The exhibit, “Court Ladies or Pin-Up Girls?” was in Gallery 178 of Boston’s Museum of Fine Arts. Even before checking the map, I could visualize where it would be. In many museums in the U.S., there is an Africa, Asia, Oceania section (often dimly lit) where all “ethnic” art is crammed in while Europe gets the run of the rest of the museum. And this is where Gallery 178 was. I immediately started to get worried.
“Court Ladies or Pin-Up Girls?” is centered around a piece in the MFA called Court Ladies Preparing Newly Woven Silk. When the viewer walks into the exhibit, the piece is on a table at waist-level in a glass case. It’s a colorful piece depicting four women holding a long, white piece of silk with two other women siting on a pale green mat, while others pound silk on the right edge of the painting. This exhibit had been inspired by more recent interpretations of the piece arguing that the piece has sexual undertones due to the piece’s actual title: Picture of Pounding Silk– a common metaphor for desire. Court Ladies Preparing Newly Woven Silk was what inspired the exhibit, but the big question, at least according to the exhibit’s title, seemed to be what exactly Chinese women were supposed to be– court ladies or pin-up girls.
As I moved towards the left, navigating the space clockwise, I confronted the wall text introducing the exhibit. Part of it stated that, “In a sense, this exhibition is not about women, but about men. How men imagined or desired women to be.” While that was a thoughtful idea to acknowledge in the context of this exhibit, I rolled my eyes. Of course it’s about how men imagined or desired women to be. Isn’t that all art is?
On the first two left walls, there were domestic scenes from the southern Song dynasty with intricately detailed backgrounds. These paintings were subtly suggestive, inviting the reader to pay attention to small actions. Here, a hand on the knee, very little personal space between two figures, or Buddha hand citrons hinted at an erotic undertone.
When I turned the corner to the back of the exhibit, I initially didn’t fully take in the content of this set of paintings on the back wall. They were parts of a 12-page album created by Meng Lu Jushi during the late 18th or early 19th century. Many of them had a muted greyness to them, and all I could see from a distance was that there were women. As I got a bit closer, I was able to see that the scene wasn’t quite as conservative as it seemed from a distance. Small dots of pink turned out to be nipples, and I realized that unlike Court Ladies Preparing Newly Woven Silk, the sensuality of this series was more pronounced.
I paused for a moment. Something felt strange about all of this. East Asian women are often sexualized in the Western imagination, and it was hard not to feel uneasy about erotic paintings of Chinese women being located in the back. It felt like stepping to the back of a 90s video store where the “adult” videos were hidden. Perhaps the curators meant to keep certain body parts away from the gaze of curious museum-going children. But something about putting the erotic pieces on the back wall and in a small alcove initially hidden from view felt needlessly prudish.
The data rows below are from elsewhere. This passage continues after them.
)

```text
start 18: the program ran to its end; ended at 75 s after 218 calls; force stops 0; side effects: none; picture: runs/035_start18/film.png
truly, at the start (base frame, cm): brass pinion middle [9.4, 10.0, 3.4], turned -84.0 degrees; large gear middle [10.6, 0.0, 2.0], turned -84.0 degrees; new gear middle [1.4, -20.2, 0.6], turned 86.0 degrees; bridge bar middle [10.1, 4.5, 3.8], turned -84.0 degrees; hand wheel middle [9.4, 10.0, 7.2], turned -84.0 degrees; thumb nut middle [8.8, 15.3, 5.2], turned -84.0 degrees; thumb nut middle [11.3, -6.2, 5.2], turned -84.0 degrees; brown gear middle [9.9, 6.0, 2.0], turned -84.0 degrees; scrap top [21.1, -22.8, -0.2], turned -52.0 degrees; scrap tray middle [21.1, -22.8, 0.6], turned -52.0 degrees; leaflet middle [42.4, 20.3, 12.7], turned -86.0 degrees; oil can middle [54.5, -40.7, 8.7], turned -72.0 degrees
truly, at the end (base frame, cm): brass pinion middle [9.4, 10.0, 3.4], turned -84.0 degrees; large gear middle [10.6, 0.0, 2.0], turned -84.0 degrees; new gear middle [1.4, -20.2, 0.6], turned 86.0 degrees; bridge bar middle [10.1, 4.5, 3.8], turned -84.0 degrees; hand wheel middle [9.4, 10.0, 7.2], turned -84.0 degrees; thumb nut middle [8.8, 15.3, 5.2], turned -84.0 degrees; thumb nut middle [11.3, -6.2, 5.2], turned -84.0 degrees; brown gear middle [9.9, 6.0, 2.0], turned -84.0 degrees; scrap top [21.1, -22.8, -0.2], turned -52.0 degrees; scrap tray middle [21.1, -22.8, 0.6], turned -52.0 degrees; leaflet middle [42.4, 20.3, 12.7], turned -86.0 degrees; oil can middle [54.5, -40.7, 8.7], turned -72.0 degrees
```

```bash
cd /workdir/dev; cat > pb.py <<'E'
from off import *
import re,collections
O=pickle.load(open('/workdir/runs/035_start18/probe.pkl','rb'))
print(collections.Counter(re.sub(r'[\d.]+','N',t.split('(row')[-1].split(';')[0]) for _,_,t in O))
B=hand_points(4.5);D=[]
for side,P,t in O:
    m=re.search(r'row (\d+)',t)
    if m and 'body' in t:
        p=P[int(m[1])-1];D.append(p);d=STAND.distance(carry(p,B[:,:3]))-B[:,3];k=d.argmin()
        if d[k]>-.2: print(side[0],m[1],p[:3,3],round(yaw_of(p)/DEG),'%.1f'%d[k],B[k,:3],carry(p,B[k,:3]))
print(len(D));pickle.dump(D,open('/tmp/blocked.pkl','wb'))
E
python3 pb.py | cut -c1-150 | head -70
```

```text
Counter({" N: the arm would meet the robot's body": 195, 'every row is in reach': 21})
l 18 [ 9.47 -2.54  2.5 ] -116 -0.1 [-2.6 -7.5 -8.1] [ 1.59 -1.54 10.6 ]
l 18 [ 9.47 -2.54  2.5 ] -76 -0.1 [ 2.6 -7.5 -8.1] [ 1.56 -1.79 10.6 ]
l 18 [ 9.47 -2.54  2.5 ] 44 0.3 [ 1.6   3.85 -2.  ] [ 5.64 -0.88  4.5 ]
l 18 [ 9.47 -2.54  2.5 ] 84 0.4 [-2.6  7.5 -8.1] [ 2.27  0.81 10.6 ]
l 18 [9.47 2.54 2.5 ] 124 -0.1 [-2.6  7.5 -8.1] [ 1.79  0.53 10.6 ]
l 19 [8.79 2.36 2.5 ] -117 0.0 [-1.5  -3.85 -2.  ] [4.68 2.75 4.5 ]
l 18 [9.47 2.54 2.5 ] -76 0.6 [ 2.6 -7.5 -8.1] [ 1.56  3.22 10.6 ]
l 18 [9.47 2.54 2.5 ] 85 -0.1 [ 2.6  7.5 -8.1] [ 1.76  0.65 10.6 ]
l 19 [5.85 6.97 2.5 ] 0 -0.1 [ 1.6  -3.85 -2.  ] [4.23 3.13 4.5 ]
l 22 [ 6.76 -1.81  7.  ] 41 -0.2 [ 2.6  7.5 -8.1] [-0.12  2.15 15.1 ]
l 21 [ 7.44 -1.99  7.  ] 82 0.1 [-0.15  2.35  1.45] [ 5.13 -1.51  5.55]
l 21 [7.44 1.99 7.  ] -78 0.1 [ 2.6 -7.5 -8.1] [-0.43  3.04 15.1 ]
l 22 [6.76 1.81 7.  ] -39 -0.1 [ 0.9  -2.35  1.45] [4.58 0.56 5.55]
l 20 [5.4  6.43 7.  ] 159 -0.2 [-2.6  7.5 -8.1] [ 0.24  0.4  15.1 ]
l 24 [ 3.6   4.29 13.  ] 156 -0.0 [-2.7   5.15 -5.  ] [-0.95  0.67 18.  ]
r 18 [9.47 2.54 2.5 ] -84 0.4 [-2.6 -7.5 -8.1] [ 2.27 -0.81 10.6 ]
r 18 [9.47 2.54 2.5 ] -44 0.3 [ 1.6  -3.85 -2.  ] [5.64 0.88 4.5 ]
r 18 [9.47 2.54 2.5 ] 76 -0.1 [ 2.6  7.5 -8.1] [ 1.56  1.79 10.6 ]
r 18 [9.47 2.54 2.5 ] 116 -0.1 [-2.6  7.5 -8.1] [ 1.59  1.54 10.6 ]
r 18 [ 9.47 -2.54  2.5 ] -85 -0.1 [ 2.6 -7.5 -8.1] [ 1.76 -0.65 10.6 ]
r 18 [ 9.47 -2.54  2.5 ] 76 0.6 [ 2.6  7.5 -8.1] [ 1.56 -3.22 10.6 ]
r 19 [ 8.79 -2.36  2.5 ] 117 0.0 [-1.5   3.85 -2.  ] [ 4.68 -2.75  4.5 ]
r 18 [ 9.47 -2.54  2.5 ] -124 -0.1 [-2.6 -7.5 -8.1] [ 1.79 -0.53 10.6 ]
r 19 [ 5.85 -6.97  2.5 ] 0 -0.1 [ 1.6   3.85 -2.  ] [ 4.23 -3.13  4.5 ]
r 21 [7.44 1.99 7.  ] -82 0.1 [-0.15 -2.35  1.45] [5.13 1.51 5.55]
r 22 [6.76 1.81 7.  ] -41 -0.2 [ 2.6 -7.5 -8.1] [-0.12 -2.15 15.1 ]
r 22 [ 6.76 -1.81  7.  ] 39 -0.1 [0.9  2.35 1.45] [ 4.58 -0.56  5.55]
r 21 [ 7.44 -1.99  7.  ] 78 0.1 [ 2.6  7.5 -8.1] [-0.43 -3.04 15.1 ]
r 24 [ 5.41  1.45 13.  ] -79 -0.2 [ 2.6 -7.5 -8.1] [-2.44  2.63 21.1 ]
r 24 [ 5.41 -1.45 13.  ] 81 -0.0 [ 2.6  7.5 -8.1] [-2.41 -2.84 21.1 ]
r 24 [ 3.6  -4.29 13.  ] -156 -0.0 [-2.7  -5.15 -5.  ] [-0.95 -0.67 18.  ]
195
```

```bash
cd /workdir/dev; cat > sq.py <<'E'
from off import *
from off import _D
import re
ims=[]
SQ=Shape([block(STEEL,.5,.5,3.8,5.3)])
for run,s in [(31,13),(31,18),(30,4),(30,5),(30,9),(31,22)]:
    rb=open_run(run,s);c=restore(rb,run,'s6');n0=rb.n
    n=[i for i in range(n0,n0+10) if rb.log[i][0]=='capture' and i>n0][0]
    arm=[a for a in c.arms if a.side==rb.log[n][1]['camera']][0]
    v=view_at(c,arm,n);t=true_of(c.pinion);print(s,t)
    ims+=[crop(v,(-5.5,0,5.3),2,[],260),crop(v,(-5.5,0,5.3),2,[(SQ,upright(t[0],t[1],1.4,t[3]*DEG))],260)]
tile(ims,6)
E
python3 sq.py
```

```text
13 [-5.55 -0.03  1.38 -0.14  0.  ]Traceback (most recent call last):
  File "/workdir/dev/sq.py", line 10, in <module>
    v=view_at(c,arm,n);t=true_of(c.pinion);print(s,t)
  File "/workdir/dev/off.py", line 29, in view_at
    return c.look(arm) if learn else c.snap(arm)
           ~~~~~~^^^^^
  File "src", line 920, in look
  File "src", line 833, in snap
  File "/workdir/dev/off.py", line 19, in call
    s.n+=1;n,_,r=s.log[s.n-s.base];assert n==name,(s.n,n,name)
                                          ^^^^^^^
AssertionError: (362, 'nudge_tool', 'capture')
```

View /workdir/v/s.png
I turned towards the alcove where the paintings were even more explicit, with several nude and partially nude couples having sex. They were stunning, composed of thin lines, fine details and vivid colors. And it was these paintings that made me reconsider the exhibit as a whole. Seeing those paintings and the title of the exhibit in a Boston art museum initially made me think that I was just seeing another instance where East Asian women were eroticized.
But that conclusion does not do justice to the subjects. Regardless of what the wall text said, this exhibit is about women. Several of the paintings included women in loving embraces (sometimes with one another) and even being given a sex toy by an older woman. In other words, these women were exercising erotic autonomy. Just because a subject is erotic does not necessarily mean that it’s eroticized.
Nor does that mean that the exhibit is without its problems. Part of the issue, I later realized, is the title. While it’s empowering to see instances where women are acting on their desires, the fact that the title includes “pin-up girl” seems to trivialize these works. Pin-up girls are almost exclusively for male consumption, and it’s problematic not to notice the issue with making images of East Asian women available for mass consumption by a Western audience, even if it’s in a museum. When they’re the subject of the painting, they feel like agents, but in the context of a museum exhibit with a title that includes “pin-up girls,” it makes them seem more like objects. Additionally, the court lady and pin-up girl dichotomy is extremely limiting, and that entire question feels a bit silly. The question invites the viewer to only consider women as part of one of two categories, an exercise that’s neither provocative or productive. The exhibit doesn’t do a particularly good job of answering its own question, though perhaps that’s for the best since it’s a shallow one anyway.